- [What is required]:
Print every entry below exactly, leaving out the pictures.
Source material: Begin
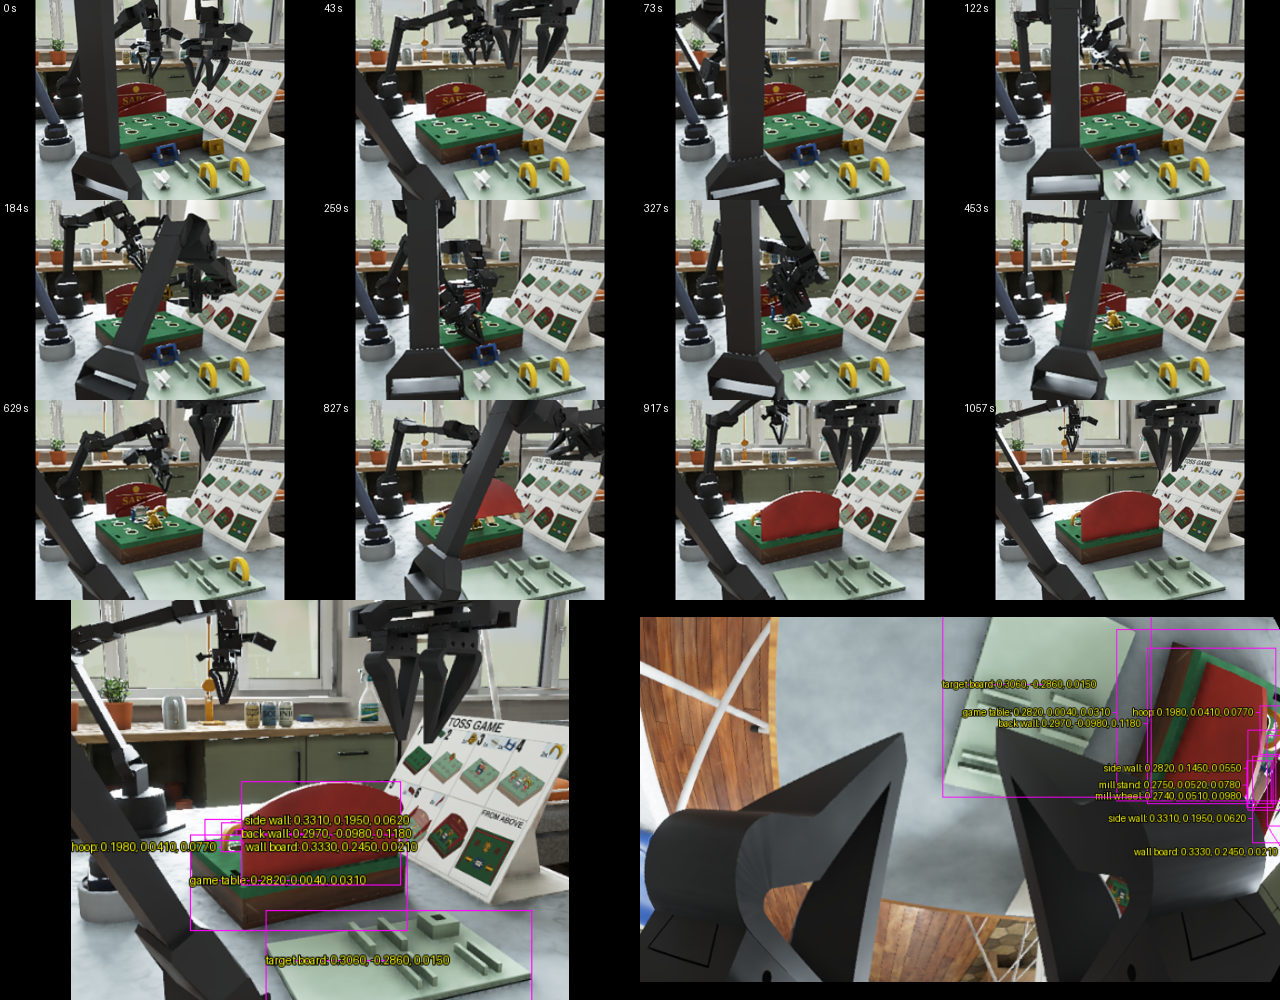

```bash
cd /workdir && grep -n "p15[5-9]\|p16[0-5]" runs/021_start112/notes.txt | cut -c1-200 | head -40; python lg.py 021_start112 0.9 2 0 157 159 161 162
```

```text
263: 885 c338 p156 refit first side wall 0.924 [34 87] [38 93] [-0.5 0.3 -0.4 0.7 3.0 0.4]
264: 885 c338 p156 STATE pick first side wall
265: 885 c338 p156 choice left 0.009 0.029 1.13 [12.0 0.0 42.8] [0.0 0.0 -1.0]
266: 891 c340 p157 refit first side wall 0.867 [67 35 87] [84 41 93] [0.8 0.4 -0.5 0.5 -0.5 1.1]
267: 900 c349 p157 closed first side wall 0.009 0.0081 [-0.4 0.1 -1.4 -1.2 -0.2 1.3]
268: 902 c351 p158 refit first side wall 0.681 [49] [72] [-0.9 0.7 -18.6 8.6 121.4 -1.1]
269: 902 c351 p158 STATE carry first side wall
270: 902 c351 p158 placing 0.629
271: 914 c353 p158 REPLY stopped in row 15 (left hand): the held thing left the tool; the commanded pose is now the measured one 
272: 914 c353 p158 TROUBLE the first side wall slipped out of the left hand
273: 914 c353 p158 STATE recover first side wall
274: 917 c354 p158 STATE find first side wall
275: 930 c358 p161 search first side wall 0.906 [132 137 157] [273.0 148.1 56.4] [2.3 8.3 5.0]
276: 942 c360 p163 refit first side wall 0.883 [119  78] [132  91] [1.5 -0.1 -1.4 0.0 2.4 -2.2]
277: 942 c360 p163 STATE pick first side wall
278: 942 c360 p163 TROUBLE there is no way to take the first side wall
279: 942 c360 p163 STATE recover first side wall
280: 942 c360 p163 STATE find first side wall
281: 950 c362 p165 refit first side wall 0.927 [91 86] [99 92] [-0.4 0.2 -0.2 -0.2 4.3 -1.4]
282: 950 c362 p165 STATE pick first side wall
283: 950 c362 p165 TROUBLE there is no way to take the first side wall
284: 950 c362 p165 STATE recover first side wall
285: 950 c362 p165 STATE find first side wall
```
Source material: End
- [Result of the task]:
```bash
cd /workdir && grep -n "p15[5-9]\|p16[0-5]" runs/021_start112/notes.txt | cut -c1-200 | head -40; python lg.py 021_start112 0.9 2 0 157 159 161 162
```

```text
263: 885 c338 p156 refit first side wall 0.924 [34 87] [38 93] [-0.5 0.3 -0.4 0.7 3.0 0.4]
264: 885 c338 p156 STATE pick first side wall
265: 885 c338 p156 choice left 0.009 0.029 1.13 [12.0 0.0 42.8] [0.0 0.0 -1.0]
266: 891 c340 p157 refit first side wall 0.867 [67 35 87] [84 41 93] [0.8 0.4 -0.5 0.5 -0.5 1.1]
267: 900 c349 p157 closed first side wall 0.009 0.0081 [-0.4 0.1 -1.4 -1.2 -0.2 1.3]
268: 902 c351 p158 refit first side wall 0.681 [49] [72] [-0.9 0.7 -18.6 8.6 121.4 -1.1]
269: 902 c351 p158 STATE carry first side wall
270: 902 c351 p158 placing 0.629
271: 914 c353 p158 REPLY stopped in row 15 (left hand): the held thing left the tool; the commanded pose is now the measured one 
272: 914 c353 p158 TROUBLE the first side wall slipped out of the left hand
273: 914 c353 p158 STATE recover first side wall
274: 917 c354 p158 STATE find first side wall
275: 930 c358 p161 search first side wall 0.906 [132 137 157] [273.0 148.1 56.4] [2.3 8.3 5.0]
276: 942 c360 p163 refit first side wall 0.883 [119  78] [132  91] [1.5 -0.1 -1.4 0.0 2.4 -2.2]
277: 942 c360 p163 STATE pick first side wall
278: 942 c360 p163 TROUBLE there is no way to take the first side wall
279: 942 c360 p163 STATE recover first side wall
280: 942 c360 p163 STATE find first side wall
281: 950 c362 p165 refit first side wall 0.927 [91 86] [99 92] [-0.4 0.2 -0.2 -0.2 4.3 -1.4]
282: 950 c362 p165 STATE pick first side wall
283: 950 c362 p165 TROUBLE there is no way to take the first side wall
284: 950 c362 p165 STATE recover first side wall
285: 950 c362 p165 STATE find first side wall
```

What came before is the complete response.